First we have 18:13 minutes (the cover claims 17:34) from John Ford's last film of note, Cheyenne Autumn (1964). I won't comment on the film, as being a Super Panavision 70 epic which failed at the box-office, hardly anyone can have had the opportunity to see the film properly in 35 years. In his informative notes John Steven Lasher comments that John Ford hated the score, adding that the director "knew absolutely nothing about the function of original music in films", quoting Royal S. Brown to the effect that the North's score "stands as the one jewel in the midst of the otherwise incredibly mediocre canon of scores for John Ford films…" Well, there is How Green was my Valley, The Quiet Man and The Searchers, but these do seem to be the exceptions one might expect by the law of averages. Lasher also mentions that the writing reflects "to some degree" Copland's ballet scores, Billy the Kid and Rodeo, astutely asking "(What Western film doesn't?). All I can add is that this is superb, first rate scoring, coming at a particularly fertile period in North's career, which is to say shortly after his wonderful Spartacus and Cleopatra. The music has a pastoral warm, a tender lyricism and contemplative character ably set against more dramatic passages featuring expectant, questing brass and low-key, brooding textures. The stark percussive rhythms of 'The Battle' are tellingly understated, and given the friendship between the two composers, Jerry Goldsmith admirers may see an influence on his powerful marital music for The Blue Max and the savage sound world of Planet of the Apes. The sound is very clear and precise, though a little dry and restricted in range.
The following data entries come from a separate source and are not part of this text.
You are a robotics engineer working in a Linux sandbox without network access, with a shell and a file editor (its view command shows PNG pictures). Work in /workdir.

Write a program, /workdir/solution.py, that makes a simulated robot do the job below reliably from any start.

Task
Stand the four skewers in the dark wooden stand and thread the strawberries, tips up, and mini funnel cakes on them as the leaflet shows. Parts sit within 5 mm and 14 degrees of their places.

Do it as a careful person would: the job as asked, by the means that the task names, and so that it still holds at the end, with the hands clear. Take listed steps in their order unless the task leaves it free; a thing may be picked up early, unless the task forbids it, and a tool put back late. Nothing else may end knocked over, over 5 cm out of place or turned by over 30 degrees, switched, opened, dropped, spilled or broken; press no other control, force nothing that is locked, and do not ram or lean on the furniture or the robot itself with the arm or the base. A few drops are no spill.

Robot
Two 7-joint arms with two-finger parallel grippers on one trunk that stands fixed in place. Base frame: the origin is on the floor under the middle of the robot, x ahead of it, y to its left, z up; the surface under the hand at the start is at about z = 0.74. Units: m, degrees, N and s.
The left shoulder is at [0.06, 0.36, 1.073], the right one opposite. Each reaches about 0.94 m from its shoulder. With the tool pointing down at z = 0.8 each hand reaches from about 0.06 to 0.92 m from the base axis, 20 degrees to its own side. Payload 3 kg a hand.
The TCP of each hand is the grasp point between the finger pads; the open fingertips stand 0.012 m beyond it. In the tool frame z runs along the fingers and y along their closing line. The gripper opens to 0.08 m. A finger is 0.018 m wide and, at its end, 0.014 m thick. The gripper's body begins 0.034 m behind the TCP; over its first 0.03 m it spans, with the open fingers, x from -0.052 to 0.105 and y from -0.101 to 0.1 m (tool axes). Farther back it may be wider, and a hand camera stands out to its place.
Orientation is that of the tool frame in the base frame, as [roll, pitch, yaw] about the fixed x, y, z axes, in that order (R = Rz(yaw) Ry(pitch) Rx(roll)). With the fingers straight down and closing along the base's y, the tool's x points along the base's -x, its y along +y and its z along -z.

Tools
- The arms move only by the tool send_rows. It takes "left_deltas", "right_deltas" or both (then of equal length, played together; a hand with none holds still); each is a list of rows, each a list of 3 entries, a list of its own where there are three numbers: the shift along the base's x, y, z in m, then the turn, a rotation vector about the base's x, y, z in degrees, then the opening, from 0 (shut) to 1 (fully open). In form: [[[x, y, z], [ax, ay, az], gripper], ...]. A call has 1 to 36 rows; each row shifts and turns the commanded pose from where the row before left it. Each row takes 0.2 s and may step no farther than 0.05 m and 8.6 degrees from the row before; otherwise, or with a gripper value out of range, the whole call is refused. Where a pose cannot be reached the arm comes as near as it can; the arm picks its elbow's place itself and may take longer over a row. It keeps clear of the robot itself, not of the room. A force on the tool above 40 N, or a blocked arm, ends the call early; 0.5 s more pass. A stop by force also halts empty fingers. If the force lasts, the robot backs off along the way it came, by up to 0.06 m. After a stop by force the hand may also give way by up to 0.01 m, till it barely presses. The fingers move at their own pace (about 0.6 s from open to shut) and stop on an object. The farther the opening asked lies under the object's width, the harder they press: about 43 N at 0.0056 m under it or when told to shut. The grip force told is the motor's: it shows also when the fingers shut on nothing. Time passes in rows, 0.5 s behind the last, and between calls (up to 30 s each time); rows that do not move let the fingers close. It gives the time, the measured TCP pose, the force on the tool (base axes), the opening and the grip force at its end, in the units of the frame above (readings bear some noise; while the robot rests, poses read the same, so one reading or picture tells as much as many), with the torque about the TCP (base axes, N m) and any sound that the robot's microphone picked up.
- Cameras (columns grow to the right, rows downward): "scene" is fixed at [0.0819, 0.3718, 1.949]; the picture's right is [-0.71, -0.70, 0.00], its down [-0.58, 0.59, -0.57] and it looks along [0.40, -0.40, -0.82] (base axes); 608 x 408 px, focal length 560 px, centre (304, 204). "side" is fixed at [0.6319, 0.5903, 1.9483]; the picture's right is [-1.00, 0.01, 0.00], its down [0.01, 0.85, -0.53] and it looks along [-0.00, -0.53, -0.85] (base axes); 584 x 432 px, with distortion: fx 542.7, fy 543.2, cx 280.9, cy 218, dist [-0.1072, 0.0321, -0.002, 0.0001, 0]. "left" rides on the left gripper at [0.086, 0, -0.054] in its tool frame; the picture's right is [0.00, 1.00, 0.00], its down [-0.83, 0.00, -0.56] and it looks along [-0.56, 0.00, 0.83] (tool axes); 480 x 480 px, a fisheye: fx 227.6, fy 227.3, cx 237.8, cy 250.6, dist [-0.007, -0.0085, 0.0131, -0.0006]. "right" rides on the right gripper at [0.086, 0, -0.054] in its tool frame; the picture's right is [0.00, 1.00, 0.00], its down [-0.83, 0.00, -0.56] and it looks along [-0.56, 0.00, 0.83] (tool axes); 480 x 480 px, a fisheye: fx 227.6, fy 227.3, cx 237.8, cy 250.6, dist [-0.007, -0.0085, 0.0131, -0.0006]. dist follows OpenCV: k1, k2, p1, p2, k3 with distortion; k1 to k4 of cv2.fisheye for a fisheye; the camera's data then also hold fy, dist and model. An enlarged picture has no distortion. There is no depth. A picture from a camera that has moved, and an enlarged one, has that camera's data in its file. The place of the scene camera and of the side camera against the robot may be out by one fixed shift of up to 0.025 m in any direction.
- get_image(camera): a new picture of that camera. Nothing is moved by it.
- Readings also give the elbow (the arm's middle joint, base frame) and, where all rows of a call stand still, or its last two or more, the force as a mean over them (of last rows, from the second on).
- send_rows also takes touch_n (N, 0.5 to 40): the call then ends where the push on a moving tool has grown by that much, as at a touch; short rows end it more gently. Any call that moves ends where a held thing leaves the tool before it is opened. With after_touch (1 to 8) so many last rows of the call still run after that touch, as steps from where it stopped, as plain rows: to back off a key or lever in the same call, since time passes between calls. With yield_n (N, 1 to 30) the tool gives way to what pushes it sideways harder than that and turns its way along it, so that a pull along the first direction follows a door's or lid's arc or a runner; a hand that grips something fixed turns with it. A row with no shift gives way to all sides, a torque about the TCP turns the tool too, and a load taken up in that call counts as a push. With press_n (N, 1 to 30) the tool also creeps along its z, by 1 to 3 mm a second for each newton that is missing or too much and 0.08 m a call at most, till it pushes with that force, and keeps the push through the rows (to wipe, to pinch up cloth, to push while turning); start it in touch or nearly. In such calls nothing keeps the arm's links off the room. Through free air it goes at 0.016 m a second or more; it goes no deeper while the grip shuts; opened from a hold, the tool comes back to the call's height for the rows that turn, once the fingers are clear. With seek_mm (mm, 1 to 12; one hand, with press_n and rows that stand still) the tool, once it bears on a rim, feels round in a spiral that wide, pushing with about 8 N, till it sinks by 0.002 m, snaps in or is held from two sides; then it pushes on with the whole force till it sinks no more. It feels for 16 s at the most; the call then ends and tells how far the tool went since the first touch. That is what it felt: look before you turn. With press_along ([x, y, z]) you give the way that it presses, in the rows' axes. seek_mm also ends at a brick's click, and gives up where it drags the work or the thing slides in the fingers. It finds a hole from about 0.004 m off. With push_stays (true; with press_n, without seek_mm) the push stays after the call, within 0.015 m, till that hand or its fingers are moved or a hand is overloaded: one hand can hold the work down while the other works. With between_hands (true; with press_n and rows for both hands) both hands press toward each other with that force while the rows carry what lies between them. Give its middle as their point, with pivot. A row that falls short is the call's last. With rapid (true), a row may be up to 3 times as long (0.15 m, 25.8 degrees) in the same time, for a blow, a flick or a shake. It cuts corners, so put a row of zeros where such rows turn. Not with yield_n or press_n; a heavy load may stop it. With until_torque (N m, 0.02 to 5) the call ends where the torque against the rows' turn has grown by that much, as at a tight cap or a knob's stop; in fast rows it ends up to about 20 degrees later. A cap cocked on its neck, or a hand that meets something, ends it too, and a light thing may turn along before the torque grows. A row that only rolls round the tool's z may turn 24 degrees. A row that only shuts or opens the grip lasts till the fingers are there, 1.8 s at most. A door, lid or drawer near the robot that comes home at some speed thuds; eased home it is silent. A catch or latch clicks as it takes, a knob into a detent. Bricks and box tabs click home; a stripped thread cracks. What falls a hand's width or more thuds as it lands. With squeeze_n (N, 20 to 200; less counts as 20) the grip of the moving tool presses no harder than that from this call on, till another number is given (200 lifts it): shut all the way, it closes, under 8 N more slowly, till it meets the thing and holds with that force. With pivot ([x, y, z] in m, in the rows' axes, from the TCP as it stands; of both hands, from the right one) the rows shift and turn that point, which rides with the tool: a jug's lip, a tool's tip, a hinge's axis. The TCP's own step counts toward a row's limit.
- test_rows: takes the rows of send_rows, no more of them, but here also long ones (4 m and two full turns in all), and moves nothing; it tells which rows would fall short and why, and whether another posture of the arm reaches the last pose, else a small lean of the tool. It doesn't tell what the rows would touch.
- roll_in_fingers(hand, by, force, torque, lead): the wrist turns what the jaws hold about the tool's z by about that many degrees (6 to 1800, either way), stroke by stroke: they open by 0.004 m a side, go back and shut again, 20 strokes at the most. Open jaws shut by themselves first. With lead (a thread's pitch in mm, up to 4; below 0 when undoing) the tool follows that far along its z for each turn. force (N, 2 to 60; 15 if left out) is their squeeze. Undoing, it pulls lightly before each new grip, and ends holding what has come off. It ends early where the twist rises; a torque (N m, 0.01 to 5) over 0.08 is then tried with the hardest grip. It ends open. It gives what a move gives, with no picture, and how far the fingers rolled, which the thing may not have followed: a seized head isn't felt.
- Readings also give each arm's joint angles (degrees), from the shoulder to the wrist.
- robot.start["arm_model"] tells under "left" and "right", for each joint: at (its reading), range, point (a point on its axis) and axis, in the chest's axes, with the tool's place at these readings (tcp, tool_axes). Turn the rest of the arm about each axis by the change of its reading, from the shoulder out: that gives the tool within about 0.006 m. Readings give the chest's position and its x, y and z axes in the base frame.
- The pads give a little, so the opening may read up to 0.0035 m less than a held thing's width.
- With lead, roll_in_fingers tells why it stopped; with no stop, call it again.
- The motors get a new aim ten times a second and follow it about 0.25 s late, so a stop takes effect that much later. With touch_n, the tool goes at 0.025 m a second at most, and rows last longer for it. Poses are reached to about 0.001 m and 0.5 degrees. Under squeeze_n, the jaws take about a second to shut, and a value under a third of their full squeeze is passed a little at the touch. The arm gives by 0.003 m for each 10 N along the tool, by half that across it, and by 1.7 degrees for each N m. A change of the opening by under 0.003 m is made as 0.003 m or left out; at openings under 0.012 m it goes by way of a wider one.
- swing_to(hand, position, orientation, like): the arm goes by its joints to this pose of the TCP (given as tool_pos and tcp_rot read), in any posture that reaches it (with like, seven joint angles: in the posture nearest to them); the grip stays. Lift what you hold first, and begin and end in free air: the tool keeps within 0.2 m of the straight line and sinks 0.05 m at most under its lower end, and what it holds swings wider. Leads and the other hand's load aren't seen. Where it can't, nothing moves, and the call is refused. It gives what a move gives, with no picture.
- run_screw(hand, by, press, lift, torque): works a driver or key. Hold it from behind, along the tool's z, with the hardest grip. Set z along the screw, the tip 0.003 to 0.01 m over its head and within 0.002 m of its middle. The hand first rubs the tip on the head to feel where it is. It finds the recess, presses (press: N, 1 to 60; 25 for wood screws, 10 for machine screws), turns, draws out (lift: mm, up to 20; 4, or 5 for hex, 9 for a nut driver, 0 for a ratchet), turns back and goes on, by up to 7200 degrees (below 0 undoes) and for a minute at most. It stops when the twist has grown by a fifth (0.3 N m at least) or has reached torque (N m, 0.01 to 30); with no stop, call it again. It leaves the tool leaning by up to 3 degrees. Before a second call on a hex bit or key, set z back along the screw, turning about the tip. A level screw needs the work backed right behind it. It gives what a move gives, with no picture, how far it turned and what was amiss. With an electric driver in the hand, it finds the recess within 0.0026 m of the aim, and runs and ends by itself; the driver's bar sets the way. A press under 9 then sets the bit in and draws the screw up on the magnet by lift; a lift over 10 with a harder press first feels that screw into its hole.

Next comes 20:09 minutes (the cover says 21:35) from Dragonslayer (1981), an under-rated fantasy adventure which fell into the trap of being too dark for children and too light for the Excalibur audience to fully embrace. This is complex, dark-hued, sometimes atonal writing of considerable density. The score worked brilliantly with the film, conjuring a world of bleak and austere beauty, and stands up very well on disc. The more lyrical parts of the music were drawn from North's rejected score for 2001: A Space Odyssey and appear here as 'Ulrich Explodes; Verminthrax's Plunge' and 'The White Horse; Into the Sunset'. The original setting of this music can be heard on Jerry Goldsmith's recording of North's 2001: A Space Odyssey: track 7: 'Space Station Docking'. Anyone who likes Trevor Jones scores for Excalibur and Merlin and fancies a journey into the fantastical heart of darkness will probably appreciate this stark odyssey. The 1981 sound is unsurprisingly the best on the album.

 

So far, so brilliant. If only more of the album had been given over to the first two scores, instead of allocating the greatest running time [29:22 minutes - the cover reads 28:42] to the jaunty, lightweight and syrupy score (complete with 'native' voices) for the Cinerama travelogue South Seas Adventure (1957). Of course being Alex North, the score is superbly crafted, but it now seems very dated and sentimental, composed as it was to accompany the bland optimism of an America boldly going forth and discovering brave new islands full of quaint and charming natives to stare at in wide-eyed wonder. There is appealing music here, but at virtually half-an-hour the effect becomes cloying, with the rather muddy sound not helping at all. Perhaps in a new recording a suite from the best of this score might make the music might sparkle afresh.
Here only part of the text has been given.